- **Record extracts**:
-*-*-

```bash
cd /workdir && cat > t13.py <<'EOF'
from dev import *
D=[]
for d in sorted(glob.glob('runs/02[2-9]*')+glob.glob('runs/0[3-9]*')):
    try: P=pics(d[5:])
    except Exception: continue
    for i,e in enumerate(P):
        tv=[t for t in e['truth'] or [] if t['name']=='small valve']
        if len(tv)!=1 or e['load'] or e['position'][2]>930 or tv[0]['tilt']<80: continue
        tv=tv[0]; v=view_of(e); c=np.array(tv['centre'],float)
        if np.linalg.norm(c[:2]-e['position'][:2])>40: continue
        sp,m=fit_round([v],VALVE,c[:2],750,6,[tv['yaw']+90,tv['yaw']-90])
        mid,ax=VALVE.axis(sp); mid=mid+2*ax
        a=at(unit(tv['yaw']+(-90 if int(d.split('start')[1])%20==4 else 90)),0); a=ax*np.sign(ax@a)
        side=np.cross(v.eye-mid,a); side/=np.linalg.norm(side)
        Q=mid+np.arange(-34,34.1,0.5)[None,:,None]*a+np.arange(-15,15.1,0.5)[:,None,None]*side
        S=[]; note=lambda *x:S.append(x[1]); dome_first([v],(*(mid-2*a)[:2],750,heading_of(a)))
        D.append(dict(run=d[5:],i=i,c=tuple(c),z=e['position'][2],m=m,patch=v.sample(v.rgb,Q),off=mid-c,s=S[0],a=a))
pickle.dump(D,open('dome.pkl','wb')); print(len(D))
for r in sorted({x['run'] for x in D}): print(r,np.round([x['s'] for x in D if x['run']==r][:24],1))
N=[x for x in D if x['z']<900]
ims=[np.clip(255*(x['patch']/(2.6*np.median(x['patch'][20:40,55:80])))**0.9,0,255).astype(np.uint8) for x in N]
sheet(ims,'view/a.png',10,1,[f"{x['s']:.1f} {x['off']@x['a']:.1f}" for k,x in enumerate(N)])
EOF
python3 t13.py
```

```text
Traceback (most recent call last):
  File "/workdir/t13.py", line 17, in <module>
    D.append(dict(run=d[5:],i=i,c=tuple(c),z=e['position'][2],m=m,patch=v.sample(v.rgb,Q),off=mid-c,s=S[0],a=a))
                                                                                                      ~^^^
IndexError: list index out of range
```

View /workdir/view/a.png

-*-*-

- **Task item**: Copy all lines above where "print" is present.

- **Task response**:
pickle.dump(D,open('dome.pkl','wb')); print(len(D))
for r in sorted({x['run'] for x in D}): print(r,np.round([x['s'] for x in D if x['run']==r][:24],1))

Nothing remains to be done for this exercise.